Photochemical stability and photostabilizing efficiency of poly(methyl methacrylate) based on 2-thioacetic acid-5-phenyl-1,3,4-oxadiazole complexes

1 Introduction

Ultraviolet light stabilizers are used widely in plastics, cosmetics, and films. In outdoor applications where the materials are exposed to UV solar radiation, the energy of this radiation is sufficient to initiate photochemical reaction leading to degradation. Plastics are commonly protected against such deterioration by the addition of antioxidants, light and heat stabilizers (Chmela et al., 2001). The main purpose of the UV-stabilizer is to prevent polymers from photodegradation or photocrosslinking caused by ultraviolet light presented in sunlight and an artificial light source. Ultraviolet light stabilizers are divided into inorganic UV-stabilizers, organic UV-stabilizers, and other kinds. Inorganic UV-stabilizers, such as iron oxide, titanium oxide, chromic oxide, and carbon black, usually cannot evenly distribute in the plastic substrate so much as to be incompatible with the polymer matrix. The final effects depend on the particle size and concentration (Zhao and Dan, 2006). These drawbacks limit the application of inorganic UV-stabilizers.

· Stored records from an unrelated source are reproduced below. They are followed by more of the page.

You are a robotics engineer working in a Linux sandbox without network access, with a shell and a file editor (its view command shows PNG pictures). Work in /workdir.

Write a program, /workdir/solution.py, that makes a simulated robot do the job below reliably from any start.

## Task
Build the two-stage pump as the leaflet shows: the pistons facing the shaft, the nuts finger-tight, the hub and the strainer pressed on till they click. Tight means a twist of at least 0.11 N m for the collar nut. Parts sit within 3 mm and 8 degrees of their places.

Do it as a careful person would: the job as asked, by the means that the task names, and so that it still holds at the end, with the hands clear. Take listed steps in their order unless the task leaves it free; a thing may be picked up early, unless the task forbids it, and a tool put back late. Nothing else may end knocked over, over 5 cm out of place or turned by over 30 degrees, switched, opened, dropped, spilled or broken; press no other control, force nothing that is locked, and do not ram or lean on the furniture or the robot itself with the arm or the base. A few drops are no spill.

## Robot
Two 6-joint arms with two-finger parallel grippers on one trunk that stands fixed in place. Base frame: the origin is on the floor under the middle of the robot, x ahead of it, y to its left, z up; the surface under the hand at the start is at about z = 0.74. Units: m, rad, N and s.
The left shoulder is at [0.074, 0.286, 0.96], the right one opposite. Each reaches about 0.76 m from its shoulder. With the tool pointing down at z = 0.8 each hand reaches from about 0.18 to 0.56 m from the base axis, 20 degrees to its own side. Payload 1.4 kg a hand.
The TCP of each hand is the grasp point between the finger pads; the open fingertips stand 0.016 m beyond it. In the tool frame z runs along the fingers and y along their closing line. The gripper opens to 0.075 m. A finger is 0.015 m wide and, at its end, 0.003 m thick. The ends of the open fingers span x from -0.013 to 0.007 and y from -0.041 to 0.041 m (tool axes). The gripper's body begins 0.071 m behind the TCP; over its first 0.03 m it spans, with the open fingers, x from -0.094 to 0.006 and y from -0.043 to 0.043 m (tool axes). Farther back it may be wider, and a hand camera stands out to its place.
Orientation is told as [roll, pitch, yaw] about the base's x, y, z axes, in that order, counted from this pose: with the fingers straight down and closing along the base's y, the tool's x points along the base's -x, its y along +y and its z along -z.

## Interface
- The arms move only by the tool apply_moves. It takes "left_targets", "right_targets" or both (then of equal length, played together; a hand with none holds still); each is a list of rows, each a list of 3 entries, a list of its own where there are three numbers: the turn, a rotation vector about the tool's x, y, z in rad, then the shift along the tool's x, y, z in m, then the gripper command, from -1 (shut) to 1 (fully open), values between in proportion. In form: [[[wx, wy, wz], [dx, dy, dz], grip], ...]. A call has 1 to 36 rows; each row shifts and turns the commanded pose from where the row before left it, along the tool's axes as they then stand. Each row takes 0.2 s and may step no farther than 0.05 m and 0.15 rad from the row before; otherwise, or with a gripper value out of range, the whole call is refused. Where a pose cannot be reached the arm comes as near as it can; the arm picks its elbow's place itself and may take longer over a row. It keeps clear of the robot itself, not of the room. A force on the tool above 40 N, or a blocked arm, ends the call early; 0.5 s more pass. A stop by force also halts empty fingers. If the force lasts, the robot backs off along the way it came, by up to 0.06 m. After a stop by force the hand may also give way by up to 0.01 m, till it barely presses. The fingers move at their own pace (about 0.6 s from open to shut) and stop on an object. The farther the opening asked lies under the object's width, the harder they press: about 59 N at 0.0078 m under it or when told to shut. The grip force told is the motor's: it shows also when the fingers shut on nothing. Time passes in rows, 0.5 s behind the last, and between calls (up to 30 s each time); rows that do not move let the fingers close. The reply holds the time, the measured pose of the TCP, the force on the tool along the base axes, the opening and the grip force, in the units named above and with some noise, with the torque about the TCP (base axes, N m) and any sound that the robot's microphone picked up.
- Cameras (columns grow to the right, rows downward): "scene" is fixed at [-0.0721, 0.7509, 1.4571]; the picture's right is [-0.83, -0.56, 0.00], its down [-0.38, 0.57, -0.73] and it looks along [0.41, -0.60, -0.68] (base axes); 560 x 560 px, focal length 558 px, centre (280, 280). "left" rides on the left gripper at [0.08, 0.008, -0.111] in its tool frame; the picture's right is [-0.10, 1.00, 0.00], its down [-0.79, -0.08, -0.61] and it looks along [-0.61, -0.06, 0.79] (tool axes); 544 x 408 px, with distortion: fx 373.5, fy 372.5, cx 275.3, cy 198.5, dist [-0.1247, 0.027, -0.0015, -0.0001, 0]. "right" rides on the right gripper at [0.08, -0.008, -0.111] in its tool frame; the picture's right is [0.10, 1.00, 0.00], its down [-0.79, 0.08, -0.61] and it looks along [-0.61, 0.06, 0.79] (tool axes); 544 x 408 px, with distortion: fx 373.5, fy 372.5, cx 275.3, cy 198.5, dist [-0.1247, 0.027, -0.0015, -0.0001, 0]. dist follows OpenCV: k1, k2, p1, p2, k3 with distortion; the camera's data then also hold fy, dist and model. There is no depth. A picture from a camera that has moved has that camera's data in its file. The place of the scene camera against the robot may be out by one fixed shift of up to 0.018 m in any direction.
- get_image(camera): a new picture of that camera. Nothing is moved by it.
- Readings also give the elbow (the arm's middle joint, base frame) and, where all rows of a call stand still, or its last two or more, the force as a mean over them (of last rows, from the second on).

Organic UV-stabilizers, generally with small molecular weight, include fluorescent compounds, phenyl-ester of benzoic acid, hydroxylbenzophenone, benzotriazoles, etc. By the addition of these stabilizers to plastic materials, problems such as migration, incompatibility, volatility, and solvent extraction will inevitably occur. It leads to a strong diminution of the materials’ utilization. To resolve such problems, many approaches have been developed, such as preparing a reactive UV-stabilizer; (Grassie and Scott, 1985) introducing compatible side chains, or chemical anchoring of the additive to the polymer backbone, etc. (Andrady et al., 1988). Among these methods, preparing the high molecular weight UV stabilizer is a highlight because, for most of the polymer materials, blending is the first choice to enhance their UV-resistance. Meanwhile, different high molecular weight UV-stabilizers can be prepared by the copolymerization of a reactive UV-stabilizer with other monomers. At this point, it is very convenient to ameliorate the compatibility between the UV-stabilizer and plastic matrix by preparing suitable high molecular weight UV-stabilizer (Harper et al., 1974). As part of our on-going research on the photostabilization of PMMA, the photostabilization of PMMA was studied using 2-thioacetic acid-5-phenyl-1,3,4-oxadiazole with Sn(II), Ni(II), Zn(II), and Cu(II) complexes. To our knowledge there is no attempt to investigate the photostabilization of PMMA films by complexes containing 1,3,4-oxadiazole rings, therefore, in this article we report the designing of some oxadiazole complexes and studied their use as a photostabilizing reagent.

2 Experimental

2.1

2.1 Materials

2-Thioacetic acid-5-phenyl-1,3,4-oxadiazole complexes were all prepared by the method previously described by Ibraheem et al. (2010a,b).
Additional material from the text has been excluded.